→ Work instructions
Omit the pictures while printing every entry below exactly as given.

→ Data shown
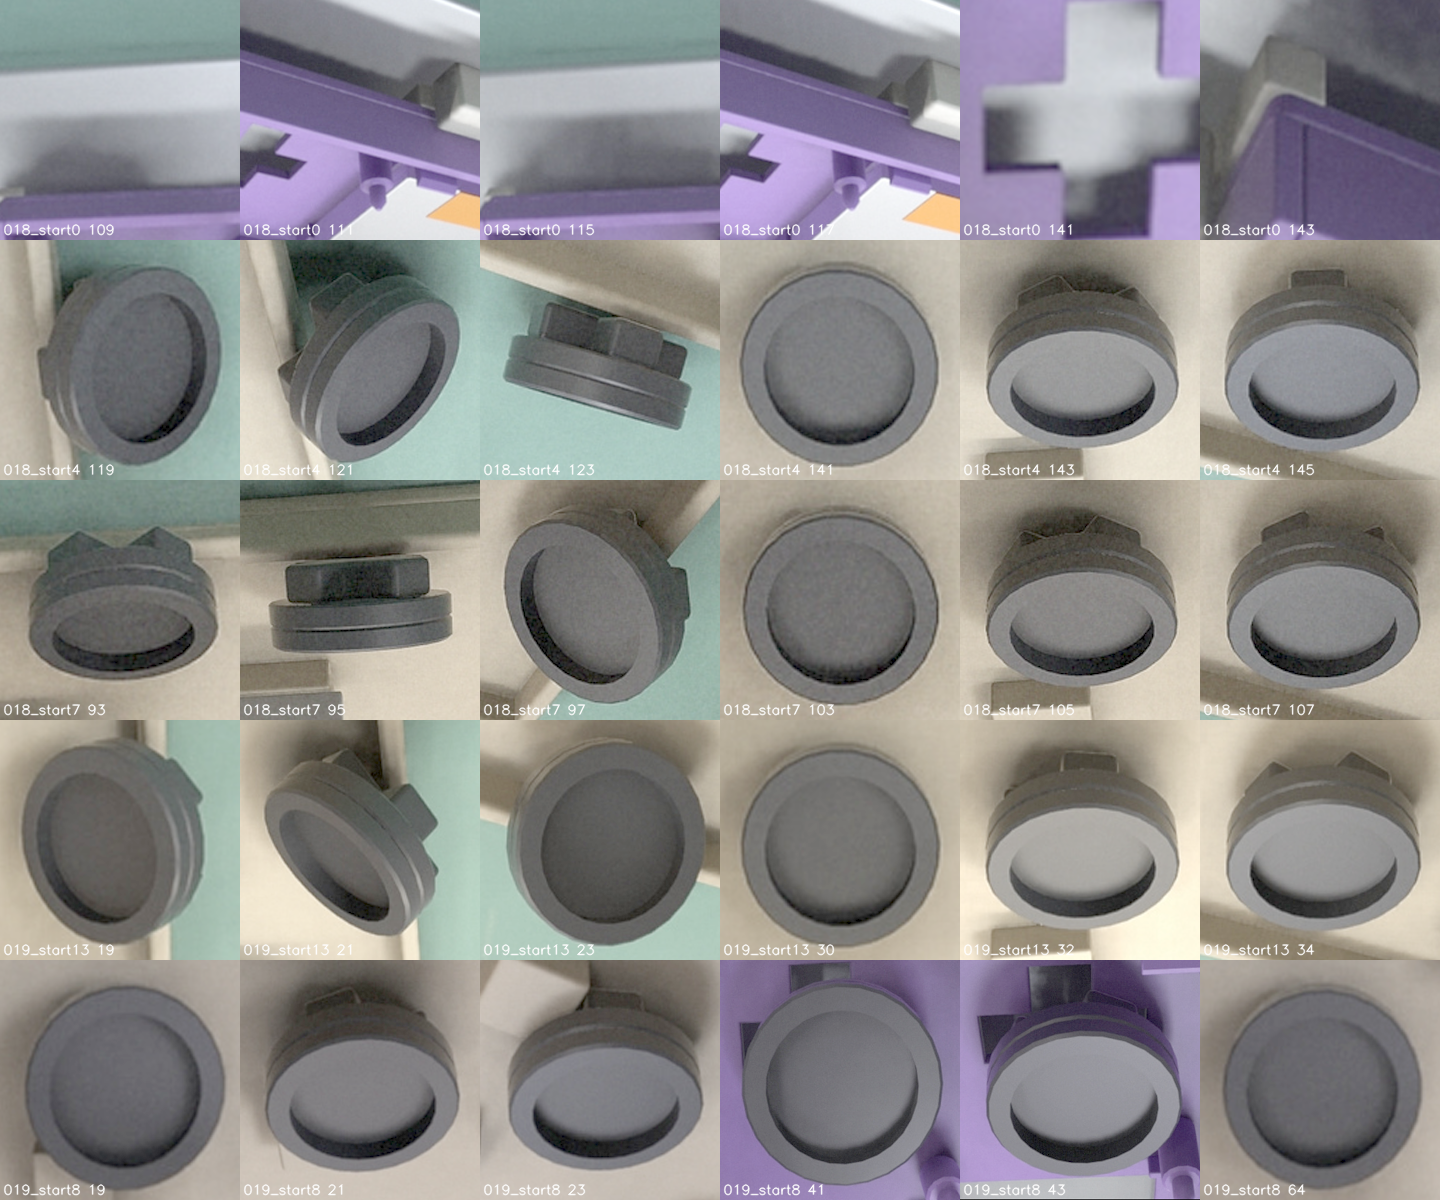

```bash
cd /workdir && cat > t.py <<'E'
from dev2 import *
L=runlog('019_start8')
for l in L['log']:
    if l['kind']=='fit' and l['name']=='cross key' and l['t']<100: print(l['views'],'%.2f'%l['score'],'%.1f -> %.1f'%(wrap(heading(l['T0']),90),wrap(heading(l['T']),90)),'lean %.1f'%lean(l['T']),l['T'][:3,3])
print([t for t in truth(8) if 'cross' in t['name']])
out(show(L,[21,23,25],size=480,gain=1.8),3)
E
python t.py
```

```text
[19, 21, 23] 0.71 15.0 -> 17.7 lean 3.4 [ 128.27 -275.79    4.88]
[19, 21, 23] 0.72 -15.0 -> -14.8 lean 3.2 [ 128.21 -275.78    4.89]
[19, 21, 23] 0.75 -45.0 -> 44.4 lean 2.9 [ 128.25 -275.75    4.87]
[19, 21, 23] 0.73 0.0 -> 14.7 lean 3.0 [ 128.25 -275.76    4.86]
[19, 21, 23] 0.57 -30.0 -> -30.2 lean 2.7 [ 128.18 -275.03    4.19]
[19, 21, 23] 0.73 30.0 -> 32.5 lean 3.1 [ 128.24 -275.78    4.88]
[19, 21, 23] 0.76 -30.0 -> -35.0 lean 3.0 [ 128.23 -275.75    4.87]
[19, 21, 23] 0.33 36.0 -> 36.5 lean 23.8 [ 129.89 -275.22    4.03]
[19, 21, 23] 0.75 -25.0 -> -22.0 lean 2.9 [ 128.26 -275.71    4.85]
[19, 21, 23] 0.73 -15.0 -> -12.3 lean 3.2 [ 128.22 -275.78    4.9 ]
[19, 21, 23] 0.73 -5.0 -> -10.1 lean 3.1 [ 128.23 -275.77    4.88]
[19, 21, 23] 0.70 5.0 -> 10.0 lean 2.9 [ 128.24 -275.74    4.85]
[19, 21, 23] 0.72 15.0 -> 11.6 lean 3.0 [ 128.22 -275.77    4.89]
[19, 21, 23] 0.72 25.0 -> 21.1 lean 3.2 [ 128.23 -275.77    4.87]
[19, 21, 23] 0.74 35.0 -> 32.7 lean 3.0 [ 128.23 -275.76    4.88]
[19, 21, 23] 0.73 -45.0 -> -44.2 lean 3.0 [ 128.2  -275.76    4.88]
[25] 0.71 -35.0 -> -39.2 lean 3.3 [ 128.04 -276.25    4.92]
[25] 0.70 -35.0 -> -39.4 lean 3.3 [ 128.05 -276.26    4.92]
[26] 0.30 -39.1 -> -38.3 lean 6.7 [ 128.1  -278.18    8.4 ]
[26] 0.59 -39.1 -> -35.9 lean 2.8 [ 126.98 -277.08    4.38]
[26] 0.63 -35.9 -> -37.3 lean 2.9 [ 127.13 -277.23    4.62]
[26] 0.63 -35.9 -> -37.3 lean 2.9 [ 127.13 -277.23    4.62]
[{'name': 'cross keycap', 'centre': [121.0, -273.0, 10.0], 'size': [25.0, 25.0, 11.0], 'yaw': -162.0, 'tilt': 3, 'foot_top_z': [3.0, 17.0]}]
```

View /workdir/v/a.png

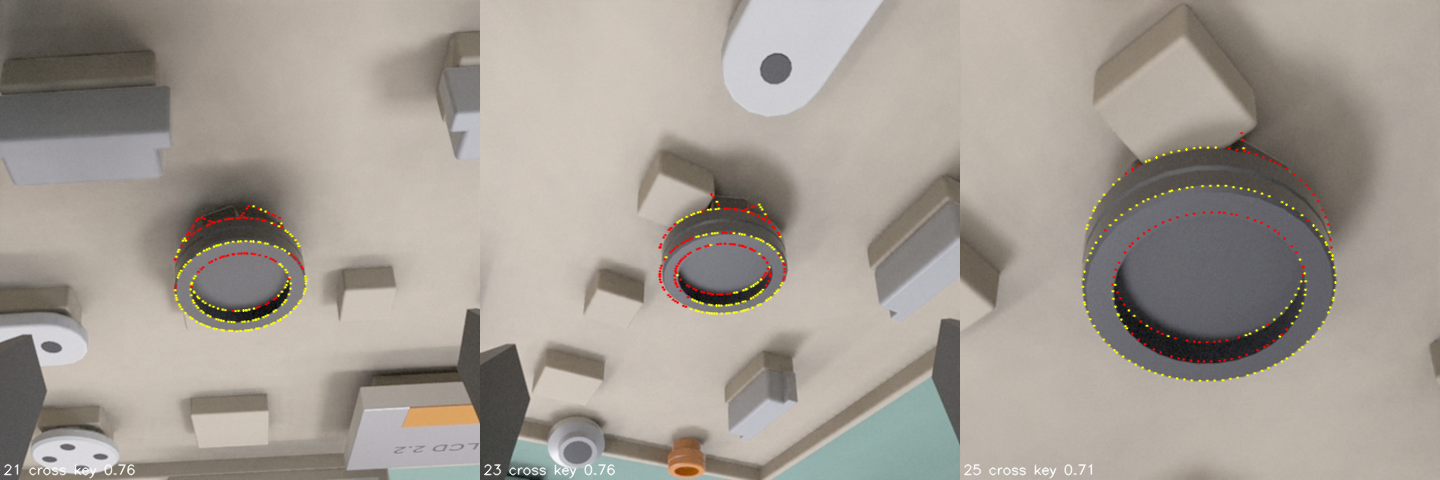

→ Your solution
```bash
cd /workdir && cat > t.py <<'E'
from dev2 import *
L=runlog('019_start8')
for l in L['log']:
    if l['kind']=='fit' and l['name']=='cross key' and l['t']<100: print(l['views'],'%.2f'%l['score'],'%.1f -> %.1f'%(wrap(heading(l['T0']),90),wrap(heading(l['T']),90)),'lean %.1f'%lean(l['T']),l['T'][:3,3])
print([t for t in truth(8) if 'cross' in t['name']])
out(show(L,[21,23,25],size=480,gain=1.8),3)
E
python t.py
```

```text
[19, 21, 23] 0.71 15.0 -> 17.7 lean 3.4 [ 128.27 -275.79    4.88]
[19, 21, 23] 0.72 -15.0 -> -14.8 lean 3.2 [ 128.21 -275.78    4.89]
[19, 21, 23] 0.75 -45.0 -> 44.4 lean 2.9 [ 128.25 -275.75    4.87]
[19, 21, 23] 0.73 0.0 -> 14.7 lean 3.0 [ 128.25 -275.76    4.86]
[19, 21, 23] 0.57 -30.0 -> -30.2 lean 2.7 [ 128.18 -275.03    4.19]
[19, 21, 23] 0.73 30.0 -> 32.5 lean 3.1 [ 128.24 -275.78    4.88]
[19, 21, 23] 0.76 -30.0 -> -35.0 lean 3.0 [ 128.23 -275.75    4.87]
[19, 21, 23] 0.33 36.0 -> 36.5 lean 23.8 [ 129.89 -275.22    4.03]
[19, 21, 23] 0.75 -25.0 -> -22.0 lean 2.9 [ 128.26 -275.71    4.85]
[19, 21, 23] 0.73 -15.0 -> -12.3 lean 3.2 [ 128.22 -275.78    4.9 ]
[19, 21, 23] 0.73 -5.0 -> -10.1 lean 3.1 [ 128.23 -275.77    4.88]
[19, 21, 23] 0.70 5.0 -> 10.0 lean 2.9 [ 128.24 -275.74    4.85]
[19, 21, 23] 0.72 15.0 -> 11.6 lean 3.0 [ 128.22 -275.77    4.89]
[19, 21, 23] 0.72 25.0 -> 21.1 lean 3.2 [ 128.23 -275.77    4.87]
[19, 21, 23] 0.74 35.0 -> 32.7 lean 3.0 [ 128.23 -275.76    4.88]
[19, 21, 23] 0.73 -45.0 -> -44.2 lean 3.0 [ 128.2  -275.76    4.88]
[25] 0.71 -35.0 -> -39.2 lean 3.3 [ 128.04 -276.25    4.92]
[25] 0.70 -35.0 -> -39.4 lean 3.3 [ 128.05 -276.26    4.92]
[26] 0.30 -39.1 -> -38.3 lean 6.7 [ 128.1  -278.18    8.4 ]
[26] 0.59 -39.1 -> -35.9 lean 2.8 [ 126.98 -277.08    4.38]
[26] 0.63 -35.9 -> -37.3 lean 2.9 [ 127.13 -277.23    4.62]
[26] 0.63 -35.9 -> -37.3 lean 2.9 [ 127.13 -277.23    4.62]
[{'name': 'cross keycap', 'centre': [121.0, -273.0, 10.0], 'size': [25.0, 25.0, 11.0], 'yaw': -162.0, 'tilt': 3, 'foot_top_z': [3.0, 17.0]}]
```

View /workdir/v/a.png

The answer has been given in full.